Thursday, 7 July 2016

I am like the sea

I had a dream about Beth last night. She bought me one of those frames you put photos in and her boyfriend was in the front yard of the beach house next to mine. I was picking clothes up in my front yard, which was untidy.
Later, I decoded the dream. The gift of the picture frame with holes for photos was Beth giving me the memories of our time together. I'm free to hang them on the wall but she doesn't want to dwell on them. Her boyfriend was late forties, about five seven with black hair and a white shirt. This symbolized him being maturer and a clean slate. Maybe a better person. His lower height symbolized his not being ideal superficially (she is five nine and doesn't want someone shorter) but her being willing to make a concession. The rubbish in my yard symbolized not having sorted my life out and/or having baggage or issues. The juxtaposition of the beach houses simply shows the juxtaposition of the relationships in linear time.

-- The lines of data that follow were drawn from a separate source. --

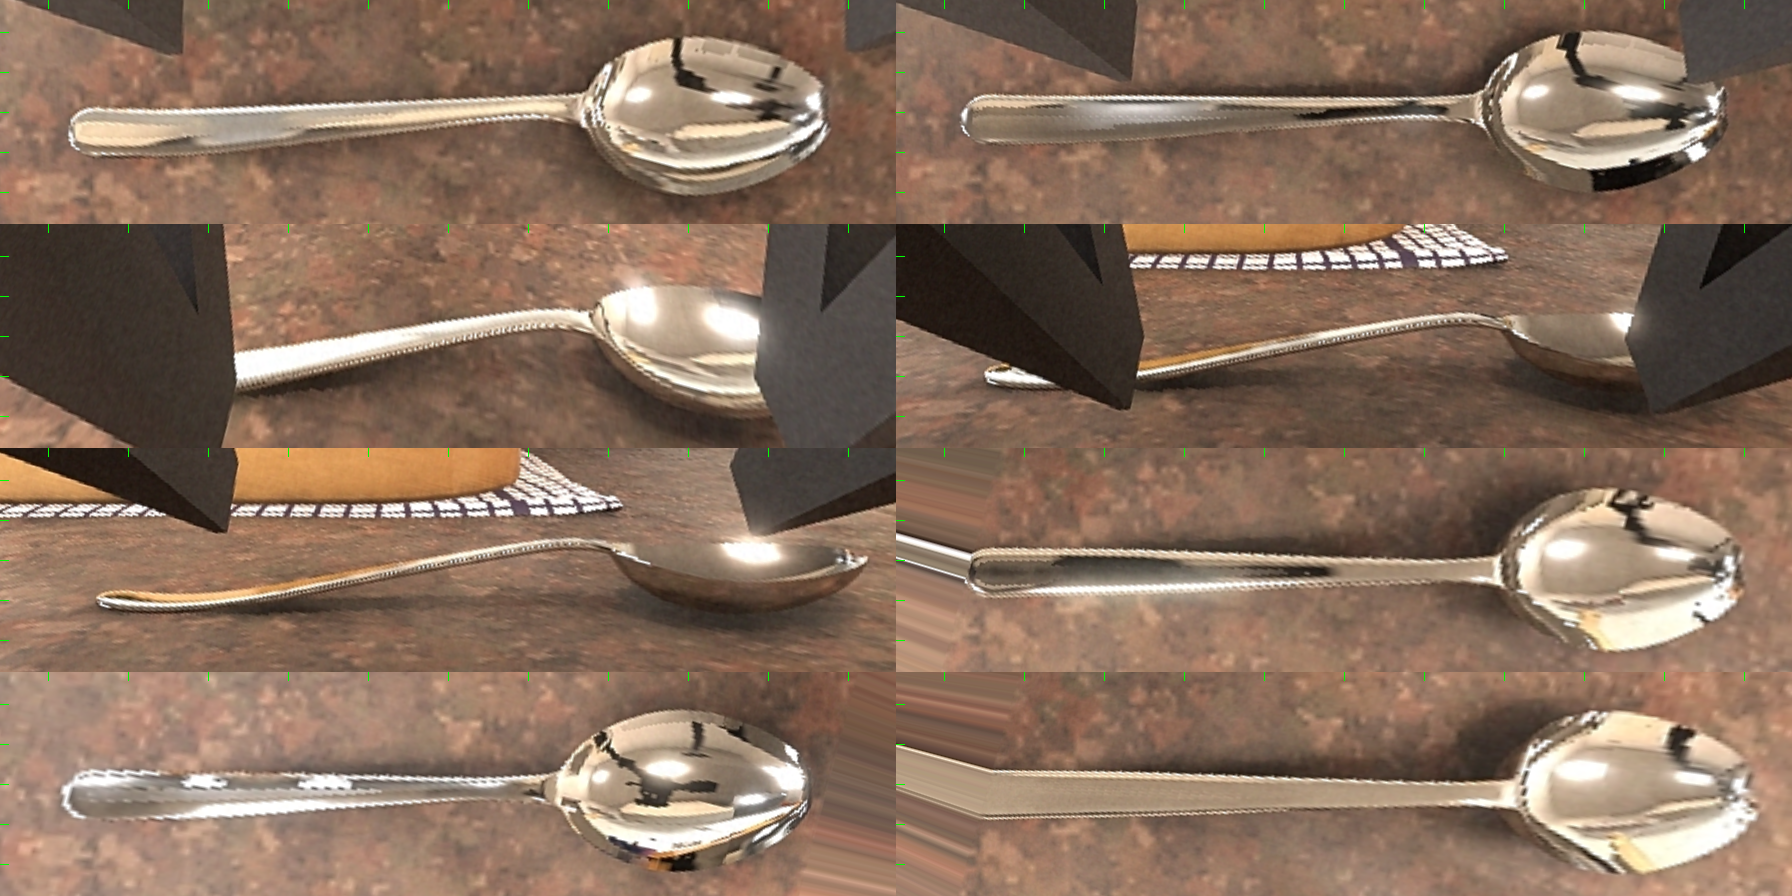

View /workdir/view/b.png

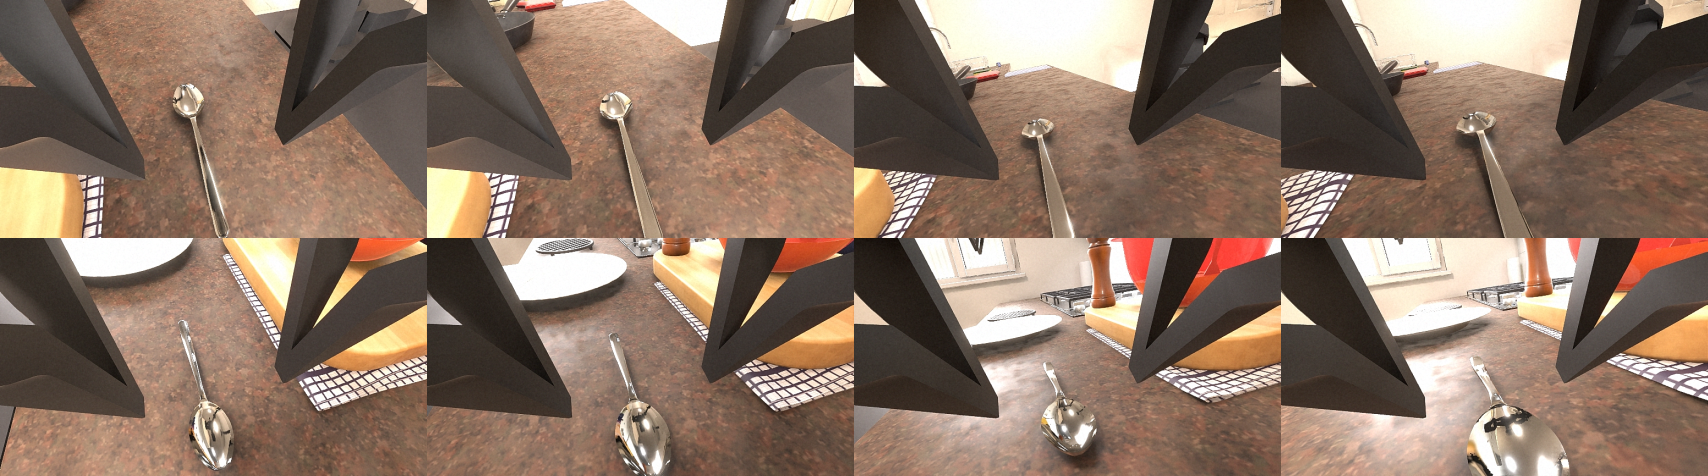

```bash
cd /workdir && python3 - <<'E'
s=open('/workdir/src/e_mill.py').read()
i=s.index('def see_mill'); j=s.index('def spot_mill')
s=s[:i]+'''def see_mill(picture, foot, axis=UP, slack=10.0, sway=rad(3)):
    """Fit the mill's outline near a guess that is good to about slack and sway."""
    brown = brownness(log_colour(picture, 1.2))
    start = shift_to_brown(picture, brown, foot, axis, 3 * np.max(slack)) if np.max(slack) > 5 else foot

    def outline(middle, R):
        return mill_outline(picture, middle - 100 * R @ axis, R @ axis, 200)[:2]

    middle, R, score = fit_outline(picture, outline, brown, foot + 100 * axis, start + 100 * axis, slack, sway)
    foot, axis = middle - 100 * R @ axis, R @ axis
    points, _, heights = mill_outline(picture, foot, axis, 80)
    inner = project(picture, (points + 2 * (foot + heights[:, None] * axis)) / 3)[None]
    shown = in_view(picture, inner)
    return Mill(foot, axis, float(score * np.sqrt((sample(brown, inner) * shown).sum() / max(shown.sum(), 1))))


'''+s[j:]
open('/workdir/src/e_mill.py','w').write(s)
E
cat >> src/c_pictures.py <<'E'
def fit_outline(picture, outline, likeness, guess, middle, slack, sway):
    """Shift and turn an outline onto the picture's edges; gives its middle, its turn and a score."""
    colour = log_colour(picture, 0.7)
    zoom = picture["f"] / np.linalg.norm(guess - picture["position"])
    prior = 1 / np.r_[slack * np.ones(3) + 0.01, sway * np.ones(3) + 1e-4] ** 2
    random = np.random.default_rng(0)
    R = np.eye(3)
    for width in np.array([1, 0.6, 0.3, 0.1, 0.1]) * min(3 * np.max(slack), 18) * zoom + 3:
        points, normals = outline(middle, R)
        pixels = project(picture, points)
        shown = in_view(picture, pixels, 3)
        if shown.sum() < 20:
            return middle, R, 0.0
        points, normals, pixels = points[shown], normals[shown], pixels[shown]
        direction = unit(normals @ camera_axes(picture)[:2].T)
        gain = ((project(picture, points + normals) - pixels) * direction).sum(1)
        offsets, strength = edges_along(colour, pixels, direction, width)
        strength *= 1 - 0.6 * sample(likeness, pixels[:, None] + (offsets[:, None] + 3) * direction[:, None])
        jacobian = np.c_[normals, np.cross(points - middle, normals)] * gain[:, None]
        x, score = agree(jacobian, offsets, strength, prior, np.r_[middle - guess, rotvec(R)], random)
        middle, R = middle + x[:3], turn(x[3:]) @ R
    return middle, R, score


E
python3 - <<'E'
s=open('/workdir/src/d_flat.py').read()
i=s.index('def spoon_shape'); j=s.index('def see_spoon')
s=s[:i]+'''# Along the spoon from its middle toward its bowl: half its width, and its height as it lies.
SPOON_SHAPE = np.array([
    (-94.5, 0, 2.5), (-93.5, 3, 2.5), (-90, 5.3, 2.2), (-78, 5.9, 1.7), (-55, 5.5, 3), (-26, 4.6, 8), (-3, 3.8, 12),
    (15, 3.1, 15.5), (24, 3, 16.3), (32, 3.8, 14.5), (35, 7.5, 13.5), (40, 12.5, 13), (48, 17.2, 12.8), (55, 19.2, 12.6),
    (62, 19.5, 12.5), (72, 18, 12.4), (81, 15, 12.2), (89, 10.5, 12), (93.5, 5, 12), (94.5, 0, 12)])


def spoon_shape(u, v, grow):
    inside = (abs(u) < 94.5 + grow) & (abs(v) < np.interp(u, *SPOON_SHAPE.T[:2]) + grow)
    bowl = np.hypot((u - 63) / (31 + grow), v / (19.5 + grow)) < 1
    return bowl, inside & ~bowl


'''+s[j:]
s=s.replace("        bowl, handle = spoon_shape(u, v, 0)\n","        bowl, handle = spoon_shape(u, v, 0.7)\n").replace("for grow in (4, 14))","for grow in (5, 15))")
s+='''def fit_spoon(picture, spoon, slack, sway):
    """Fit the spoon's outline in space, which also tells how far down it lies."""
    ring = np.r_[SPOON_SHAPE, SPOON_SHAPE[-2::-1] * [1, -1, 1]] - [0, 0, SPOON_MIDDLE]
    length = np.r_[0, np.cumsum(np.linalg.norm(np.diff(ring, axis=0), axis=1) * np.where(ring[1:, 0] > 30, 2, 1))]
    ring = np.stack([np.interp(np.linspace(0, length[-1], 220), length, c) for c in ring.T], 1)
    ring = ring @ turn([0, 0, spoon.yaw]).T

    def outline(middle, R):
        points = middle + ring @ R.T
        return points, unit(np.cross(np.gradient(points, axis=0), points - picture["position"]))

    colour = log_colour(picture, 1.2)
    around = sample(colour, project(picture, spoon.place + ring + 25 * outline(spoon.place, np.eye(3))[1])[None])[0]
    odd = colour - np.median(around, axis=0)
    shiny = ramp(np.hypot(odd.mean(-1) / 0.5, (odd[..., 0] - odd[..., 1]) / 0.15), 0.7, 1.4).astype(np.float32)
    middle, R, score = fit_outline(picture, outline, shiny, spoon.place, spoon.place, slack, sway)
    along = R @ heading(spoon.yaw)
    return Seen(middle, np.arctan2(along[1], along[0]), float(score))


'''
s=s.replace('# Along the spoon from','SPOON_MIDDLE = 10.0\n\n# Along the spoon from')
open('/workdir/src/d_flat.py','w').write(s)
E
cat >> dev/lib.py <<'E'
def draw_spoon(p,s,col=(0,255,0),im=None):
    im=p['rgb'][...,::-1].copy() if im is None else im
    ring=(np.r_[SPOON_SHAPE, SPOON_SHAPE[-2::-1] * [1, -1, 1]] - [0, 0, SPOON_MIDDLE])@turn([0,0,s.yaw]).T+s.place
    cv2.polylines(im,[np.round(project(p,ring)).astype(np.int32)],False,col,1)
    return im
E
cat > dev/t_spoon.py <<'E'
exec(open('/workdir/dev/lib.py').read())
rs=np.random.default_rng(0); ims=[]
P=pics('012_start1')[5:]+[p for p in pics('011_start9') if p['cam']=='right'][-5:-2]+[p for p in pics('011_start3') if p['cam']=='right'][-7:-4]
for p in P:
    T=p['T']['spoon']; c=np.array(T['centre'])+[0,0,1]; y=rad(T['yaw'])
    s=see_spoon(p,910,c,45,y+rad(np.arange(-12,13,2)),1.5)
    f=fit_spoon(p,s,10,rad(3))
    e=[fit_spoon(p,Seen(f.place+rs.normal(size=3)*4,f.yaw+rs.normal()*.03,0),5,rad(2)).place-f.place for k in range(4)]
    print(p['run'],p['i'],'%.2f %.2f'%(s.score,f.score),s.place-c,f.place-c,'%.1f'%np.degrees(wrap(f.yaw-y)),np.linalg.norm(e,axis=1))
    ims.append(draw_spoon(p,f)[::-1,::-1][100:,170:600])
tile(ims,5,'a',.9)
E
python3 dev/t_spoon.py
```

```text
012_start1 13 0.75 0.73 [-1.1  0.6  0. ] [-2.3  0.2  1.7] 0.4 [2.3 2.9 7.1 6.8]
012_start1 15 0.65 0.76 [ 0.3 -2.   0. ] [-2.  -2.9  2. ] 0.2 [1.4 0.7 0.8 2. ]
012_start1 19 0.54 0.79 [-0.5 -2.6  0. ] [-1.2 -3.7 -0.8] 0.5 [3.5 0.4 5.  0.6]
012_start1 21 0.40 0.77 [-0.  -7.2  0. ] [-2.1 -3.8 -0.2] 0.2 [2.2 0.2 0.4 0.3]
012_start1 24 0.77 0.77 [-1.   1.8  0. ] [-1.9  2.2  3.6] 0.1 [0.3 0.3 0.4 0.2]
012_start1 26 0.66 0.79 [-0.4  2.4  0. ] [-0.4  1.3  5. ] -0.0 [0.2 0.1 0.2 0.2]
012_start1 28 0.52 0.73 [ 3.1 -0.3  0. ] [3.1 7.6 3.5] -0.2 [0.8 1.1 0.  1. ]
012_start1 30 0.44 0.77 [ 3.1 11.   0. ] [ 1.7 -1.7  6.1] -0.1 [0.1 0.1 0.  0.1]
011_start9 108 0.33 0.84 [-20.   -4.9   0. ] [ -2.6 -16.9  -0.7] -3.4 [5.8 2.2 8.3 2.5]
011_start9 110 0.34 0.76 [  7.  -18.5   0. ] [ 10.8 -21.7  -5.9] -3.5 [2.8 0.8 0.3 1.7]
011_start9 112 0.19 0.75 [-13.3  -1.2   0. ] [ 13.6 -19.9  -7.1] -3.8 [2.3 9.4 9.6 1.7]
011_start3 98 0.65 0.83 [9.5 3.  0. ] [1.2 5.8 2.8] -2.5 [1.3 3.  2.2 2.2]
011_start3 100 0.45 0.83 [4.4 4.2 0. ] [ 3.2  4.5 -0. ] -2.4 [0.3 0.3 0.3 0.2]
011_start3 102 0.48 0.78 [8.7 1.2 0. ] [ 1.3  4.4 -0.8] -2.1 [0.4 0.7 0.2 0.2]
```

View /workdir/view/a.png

I sent the dream and interpretation to Beth on WhatsApp. She said that he probably was more mature in some ways (mortgage, full time job, car, joint custody of kids) but she took issue with him not being superficially ideal. Okay, so he's ideal. I don't know, the dream was entirely based on my own suppositions, as I didn't even know his name before today.
At this point if you are curious about anything it may be to know why Beth and I parted ways. It was a strange relationship. We went out for almost exactly three months and from day one to the last day it went very well. We saw each other twice a week but were in touch all the time. She'd come round mine, I'd go round her, she'd come round mine. We'd snuggle up in bed and watch old VHS movies, we had tons of sex, we made plans for the future. See, I've always been into the paranormal and though Beth has no interest in that side of things she's always had that gift since a small child. I saw it in action. Even on the day Beth ended it we had been exchanging messages happily, as we normally did. But something I said had been bugging her and suddenly she couldn't suppress its significance.
When we first got together I warned Beth that I was planning to go to uni at some point and she said she was fine with that, she'd take each day as it came. Shortly after I decided to postpone uni for a year but this still gave me the conundrum of what to do a year down the line. Two months in I warned her that I still had to make that decision. She said she was fine with that but it turns out she wasn't fine with it. When we broke up she said I had given her a way out and she was taking it. She didn't want to be a 'stop gap' and a 'warm body'. She also said she loved me and I didn't love her and she had to pull out to protect her feelings before she got in deeper.
Well she had me tied to the wall, she was right. Though I was trying to protect her feelings I didn't think fully about how my warning might play out. The fact was, I had decided to go to a local university but Beth didn't know that. She said I should have told her, maybe she should have told me what she was thinking. As it was, I was dumped on the phone and the job was finished on Facebook. To this day I've never seen Beth again. I never got the chance to hug her one last time and she never saw the tears that were running down my face when she ended things.
Of course, we're not at that age where relationships can just tick along nicely without going anywhere. (Not that I ever had one of those). She is 42, I am 40. She has two young twins and, a twelve year old and two that are more or less out the nest. She don't be having time to mess with guys like me.
But then, who does? See, I am 40 and I don't have much going for me on paper. I'm on working tax credits, which is a fancy way of saying I do some work but get less money than someone on income support. At the moment I spend three pounds a day on food, am overweight and look worse than I ever have. I am too arty and articulate and weird for the average working class woman who I would otherwise have a cat in hell's chance with on OKCupid or Plenty of Fish yet too poor to attract other arty and articulate girls who don't consider themselves as materialistic. And so in my two and a half years of online dating since I returned from China I only managed two dates and one of those was converted into a three month probation period, which I failed.
Of course, there's no way I could have held onto Beth. She would have found me out sooner or later. I don't think she really loved me. She got over the break up in about two days flat whereas I am like the sea. Slow to warm and slow to cool.